The Ramsey number of mixed-parity cycles II

TL;DR

This paper determines the exact Ramsey number for three-colourings of complete graphs containing cycles of mixed parity, improving previous asymptotic results to exact values for large cycle lengths.

Contribution

It provides an exact formula for the Ramsey number involving three cycles of mixed parity, extending prior asymptotic results and addressing the case with the longest odd cycle.

Findings

Exact Ramsey number formula for large cycles of mixed parity

Improved upon previous asymptotic bounds to exact values

Additional technical results for odd-length cycles

Abstract

Denote by $R(G_1, G_2, G_3)$ the minimum integer $N$ such that any three-colouring of the edges of the complete graph on $N$ vertices contains a monochromatic copy of a graph $G_i$ coloured with colour $i$ for some $i\in{1,2,3}$. In a series of three papers of which this is the second, we consider the case where $G_1, G_2$ and $G_3$ are cycles of mixed parity. Here and in the previous paper, we consider $R(C_n,C_m,C_{\ell})$, where $n$ and $m$ are even and $\ell$ is odd. Figaj and \L uczak determined an asymptotic result for this case, which we improve upon to give an exact result.
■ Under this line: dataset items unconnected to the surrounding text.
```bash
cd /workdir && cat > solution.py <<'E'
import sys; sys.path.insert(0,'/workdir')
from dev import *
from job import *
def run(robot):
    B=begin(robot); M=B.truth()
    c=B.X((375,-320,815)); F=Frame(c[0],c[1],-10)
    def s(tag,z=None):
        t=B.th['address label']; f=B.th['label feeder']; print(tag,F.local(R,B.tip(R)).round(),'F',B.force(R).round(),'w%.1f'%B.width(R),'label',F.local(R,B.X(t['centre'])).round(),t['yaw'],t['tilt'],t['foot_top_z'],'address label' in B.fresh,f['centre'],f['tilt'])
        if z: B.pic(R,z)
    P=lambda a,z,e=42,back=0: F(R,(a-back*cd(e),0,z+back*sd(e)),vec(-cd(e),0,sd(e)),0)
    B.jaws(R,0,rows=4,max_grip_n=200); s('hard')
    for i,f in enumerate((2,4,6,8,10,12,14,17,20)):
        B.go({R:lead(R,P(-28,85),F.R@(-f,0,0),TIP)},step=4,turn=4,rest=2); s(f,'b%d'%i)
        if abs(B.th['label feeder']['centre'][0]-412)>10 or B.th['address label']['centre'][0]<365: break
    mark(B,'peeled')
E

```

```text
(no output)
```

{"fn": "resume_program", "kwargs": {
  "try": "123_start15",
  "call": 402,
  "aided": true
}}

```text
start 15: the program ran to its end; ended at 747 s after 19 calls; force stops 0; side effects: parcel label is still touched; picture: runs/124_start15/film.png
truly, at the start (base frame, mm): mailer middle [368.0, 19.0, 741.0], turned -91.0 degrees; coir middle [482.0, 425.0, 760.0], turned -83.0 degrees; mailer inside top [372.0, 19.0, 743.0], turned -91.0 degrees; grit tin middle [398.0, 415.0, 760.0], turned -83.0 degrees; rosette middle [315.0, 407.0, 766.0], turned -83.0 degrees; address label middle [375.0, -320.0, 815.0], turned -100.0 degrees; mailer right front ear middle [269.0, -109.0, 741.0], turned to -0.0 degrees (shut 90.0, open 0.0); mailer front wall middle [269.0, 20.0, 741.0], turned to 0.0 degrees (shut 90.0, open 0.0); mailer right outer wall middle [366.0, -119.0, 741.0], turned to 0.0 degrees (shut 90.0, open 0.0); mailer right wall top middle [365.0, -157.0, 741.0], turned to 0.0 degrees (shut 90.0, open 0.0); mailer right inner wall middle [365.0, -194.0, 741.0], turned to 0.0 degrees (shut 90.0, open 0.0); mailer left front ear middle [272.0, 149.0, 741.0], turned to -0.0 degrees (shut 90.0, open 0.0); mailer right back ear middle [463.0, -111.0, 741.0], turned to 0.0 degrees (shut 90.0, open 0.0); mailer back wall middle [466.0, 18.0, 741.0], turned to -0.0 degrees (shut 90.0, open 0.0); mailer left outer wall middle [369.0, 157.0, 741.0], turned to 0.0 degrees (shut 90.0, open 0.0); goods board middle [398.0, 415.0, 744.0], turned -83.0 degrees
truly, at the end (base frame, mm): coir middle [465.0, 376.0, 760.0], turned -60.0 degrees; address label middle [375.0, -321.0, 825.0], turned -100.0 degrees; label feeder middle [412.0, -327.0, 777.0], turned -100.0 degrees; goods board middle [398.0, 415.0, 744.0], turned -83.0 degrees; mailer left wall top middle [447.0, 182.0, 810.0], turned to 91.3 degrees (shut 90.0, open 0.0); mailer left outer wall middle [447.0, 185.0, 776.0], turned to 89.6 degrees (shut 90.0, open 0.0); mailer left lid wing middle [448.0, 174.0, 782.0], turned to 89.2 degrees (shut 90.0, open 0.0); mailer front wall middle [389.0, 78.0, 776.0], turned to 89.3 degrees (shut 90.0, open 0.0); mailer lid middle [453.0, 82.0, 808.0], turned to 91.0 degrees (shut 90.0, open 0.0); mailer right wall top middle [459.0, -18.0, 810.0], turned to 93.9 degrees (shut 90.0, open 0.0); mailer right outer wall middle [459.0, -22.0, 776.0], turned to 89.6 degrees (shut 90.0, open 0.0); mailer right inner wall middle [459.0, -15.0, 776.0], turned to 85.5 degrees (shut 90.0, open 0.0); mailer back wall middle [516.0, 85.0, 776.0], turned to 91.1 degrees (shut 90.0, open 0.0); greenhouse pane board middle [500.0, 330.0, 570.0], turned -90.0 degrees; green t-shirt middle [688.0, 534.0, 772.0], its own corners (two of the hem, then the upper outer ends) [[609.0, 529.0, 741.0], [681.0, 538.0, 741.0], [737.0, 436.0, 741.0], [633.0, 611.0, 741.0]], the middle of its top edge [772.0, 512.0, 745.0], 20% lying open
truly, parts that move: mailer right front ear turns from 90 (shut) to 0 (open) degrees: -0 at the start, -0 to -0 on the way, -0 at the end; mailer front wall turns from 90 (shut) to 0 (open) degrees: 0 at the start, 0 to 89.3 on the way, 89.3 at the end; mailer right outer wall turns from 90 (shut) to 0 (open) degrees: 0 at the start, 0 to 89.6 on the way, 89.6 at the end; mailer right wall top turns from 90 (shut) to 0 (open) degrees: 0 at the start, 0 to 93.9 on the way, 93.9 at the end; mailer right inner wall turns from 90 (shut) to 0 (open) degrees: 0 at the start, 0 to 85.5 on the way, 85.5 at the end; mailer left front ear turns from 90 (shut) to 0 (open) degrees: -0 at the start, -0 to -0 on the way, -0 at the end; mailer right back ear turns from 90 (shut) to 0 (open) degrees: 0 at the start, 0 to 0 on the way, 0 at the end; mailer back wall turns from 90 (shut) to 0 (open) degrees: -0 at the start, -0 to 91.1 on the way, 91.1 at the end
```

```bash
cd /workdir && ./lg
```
We prove that for $n,m$ and $\ell$ sufficiently large $R(C_n,C_m,C_\ell)=\max\{2n+m-3, n+2m-3, \tfrac{1}{2} n +\tfrac{1}{2} m + \ell - 2\}$. The proof of this result is mostly contained within the first paper in this series, however, in the case that the longest cycle is of odd length, we require an additional technical result, the proof of which makes up the majority of this paper.